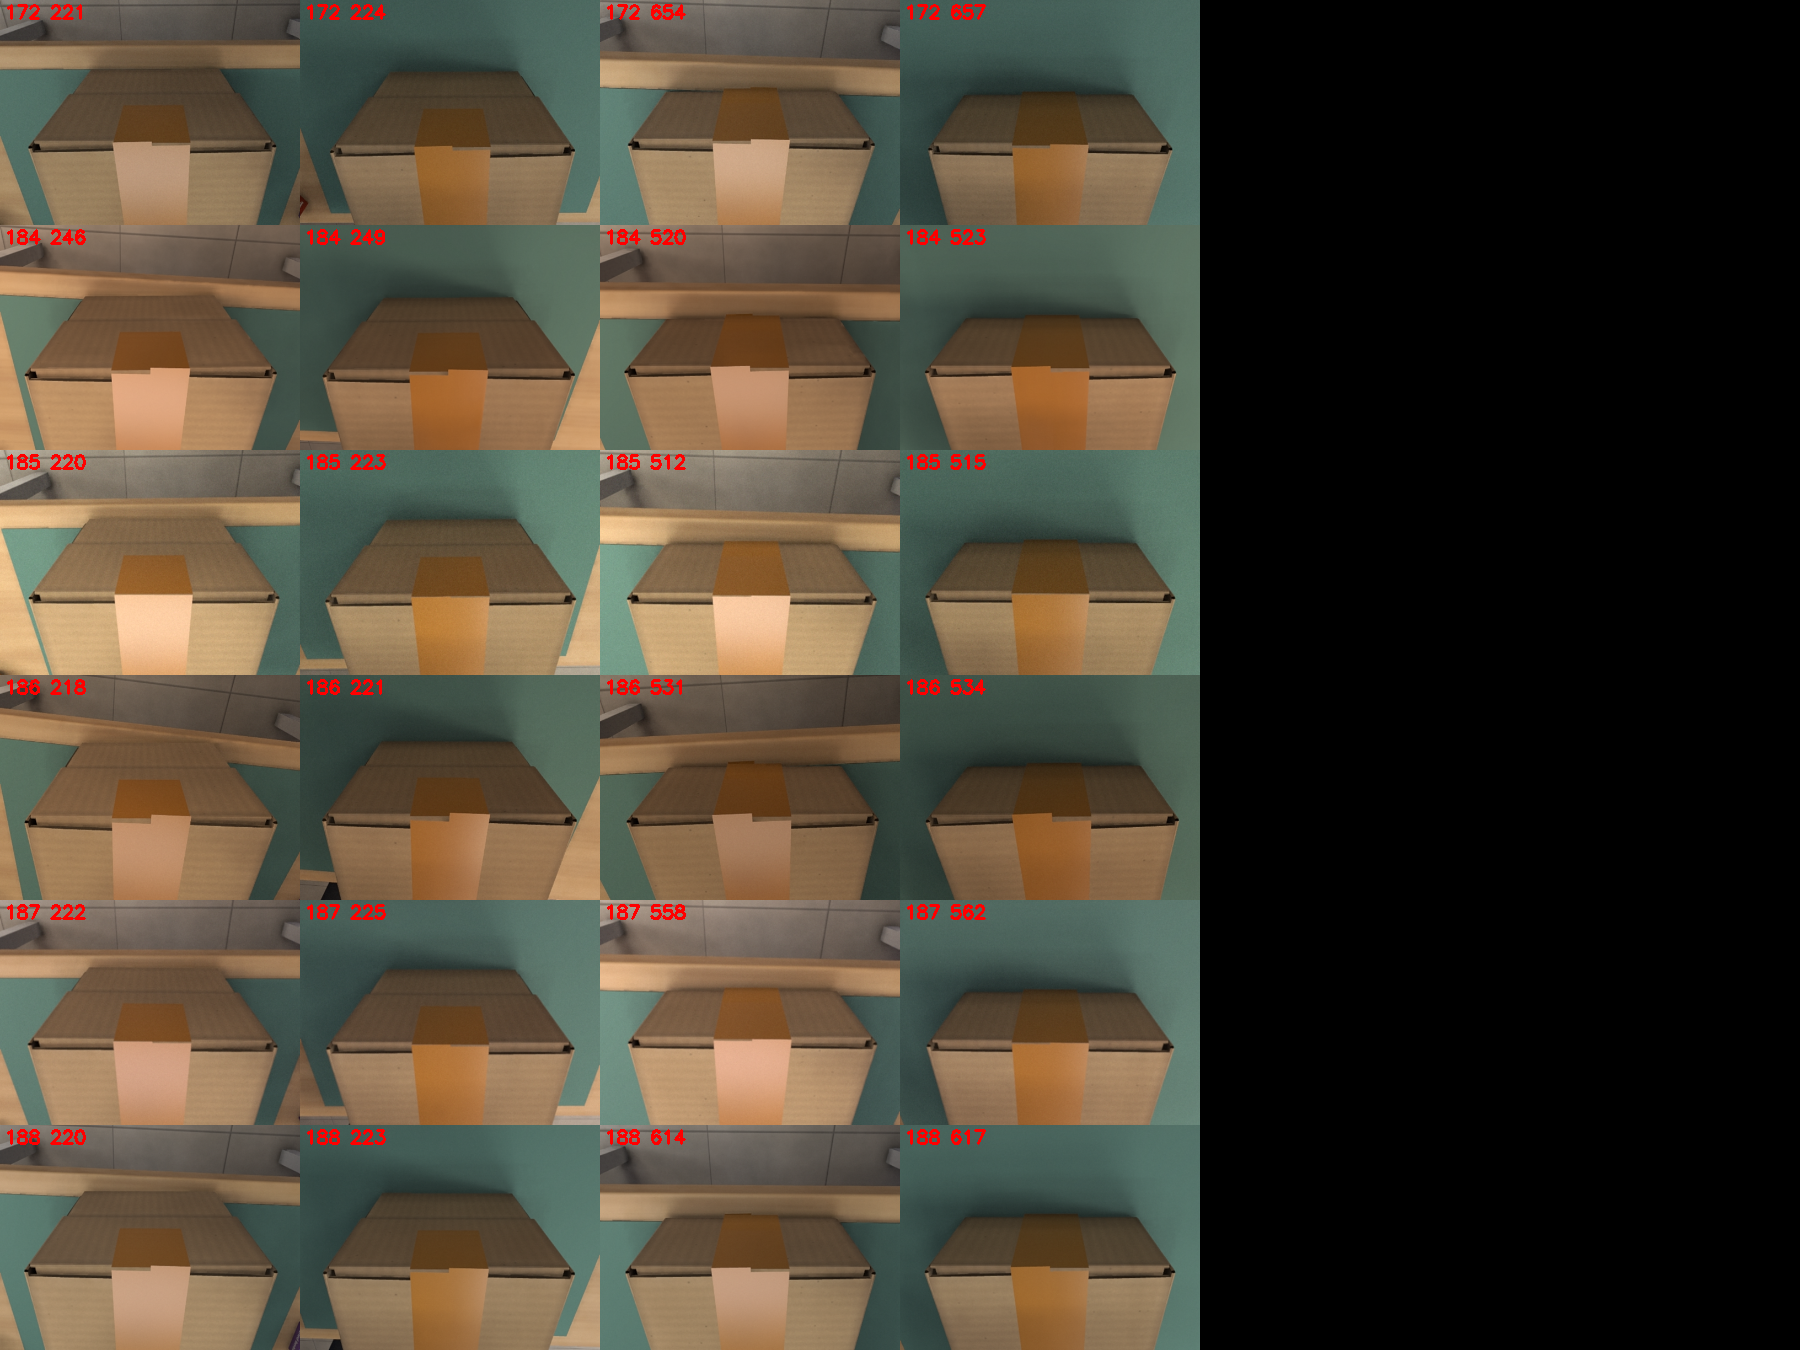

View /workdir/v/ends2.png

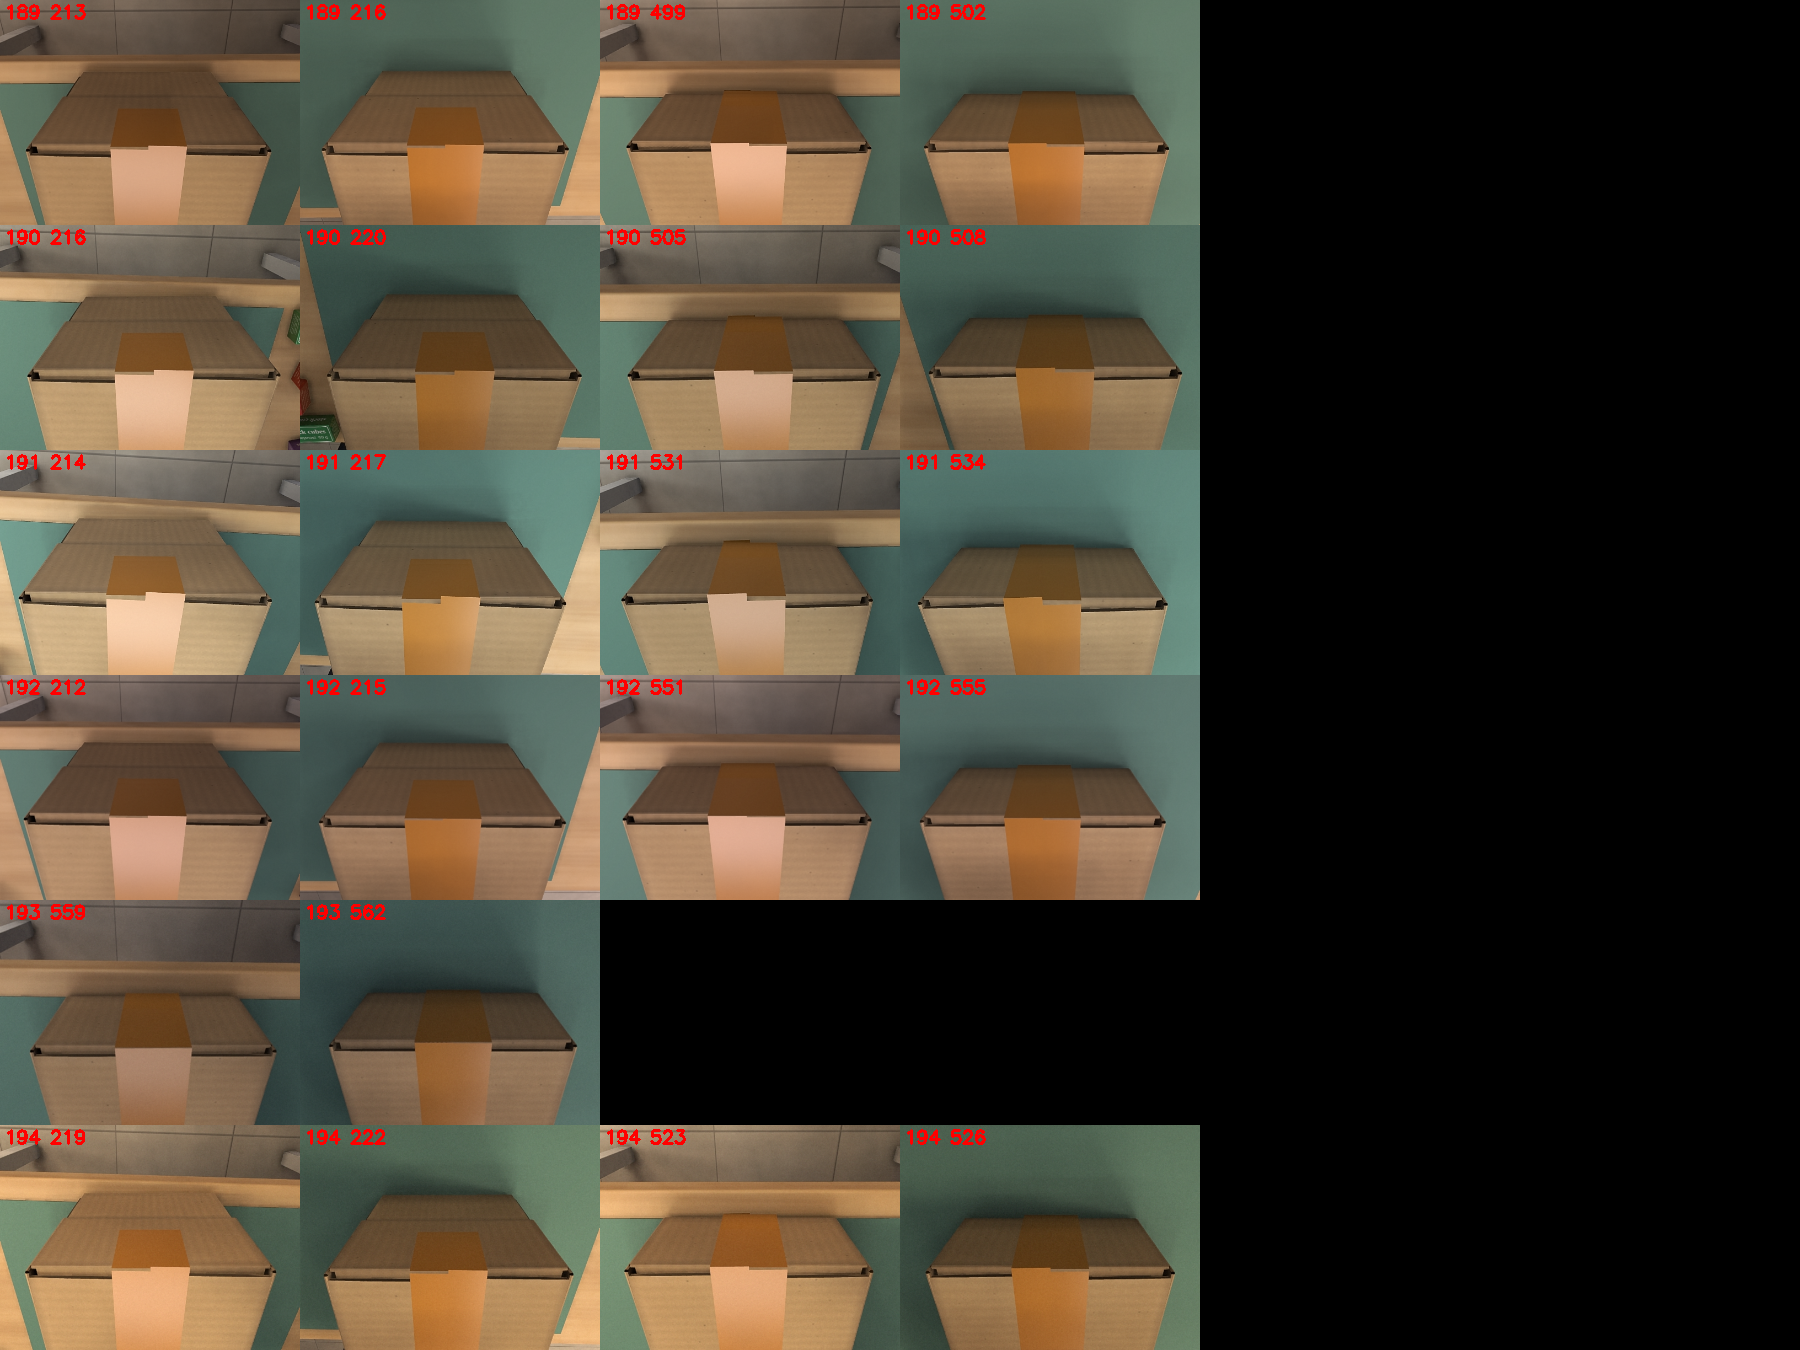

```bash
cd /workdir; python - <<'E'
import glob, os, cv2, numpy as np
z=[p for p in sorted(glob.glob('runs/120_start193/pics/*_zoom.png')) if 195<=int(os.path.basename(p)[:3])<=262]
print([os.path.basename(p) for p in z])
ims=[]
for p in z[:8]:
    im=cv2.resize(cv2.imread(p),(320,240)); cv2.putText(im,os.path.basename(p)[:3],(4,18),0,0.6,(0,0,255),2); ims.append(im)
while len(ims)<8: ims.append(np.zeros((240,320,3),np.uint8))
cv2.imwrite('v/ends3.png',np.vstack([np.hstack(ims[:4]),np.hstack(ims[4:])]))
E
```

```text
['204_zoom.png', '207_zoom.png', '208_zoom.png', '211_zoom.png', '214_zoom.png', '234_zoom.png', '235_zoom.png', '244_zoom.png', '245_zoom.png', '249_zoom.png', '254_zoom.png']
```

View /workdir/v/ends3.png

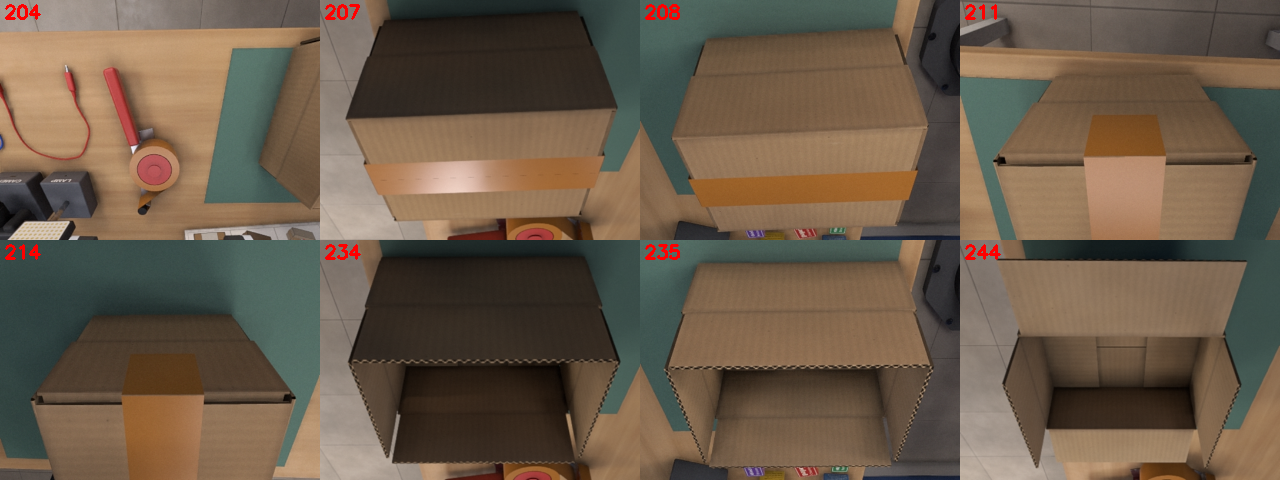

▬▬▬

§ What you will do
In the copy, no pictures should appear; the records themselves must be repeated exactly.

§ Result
View /workdir/v/ends2.png


```bash
cd /workdir; python - <<'E'
import glob, os, cv2, numpy as np
z=[p for p in sorted(glob.glob('runs/120_start193/pics/*_zoom.png')) if 195<=int(os.path.basename(p)[:3])<=262]
print([os.path.basename(p) for p in z])
ims=[]
for p in z[:8]:
    im=cv2.resize(cv2.imread(p),(320,240)); cv2.putText(im,os.path.basename(p)[:3],(4,18),0,0.6,(0,0,255),2); ims.append(im)
while len(ims)<8: ims.append(np.zeros((240,320,3),np.uint8))
cv2.imwrite('v/ends3.png',np.vstack([np.hstack(ims[:4]),np.hstack(ims[4:])]))
E
```

```text
['204_zoom.png', '207_zoom.png', '208_zoom.png', '211_zoom.png', '214_zoom.png', '234_zoom.png', '235_zoom.png', '244_zoom.png', '245_zoom.png', '249_zoom.png', '254_zoom.png']
```

View /workdir/v/ends3.png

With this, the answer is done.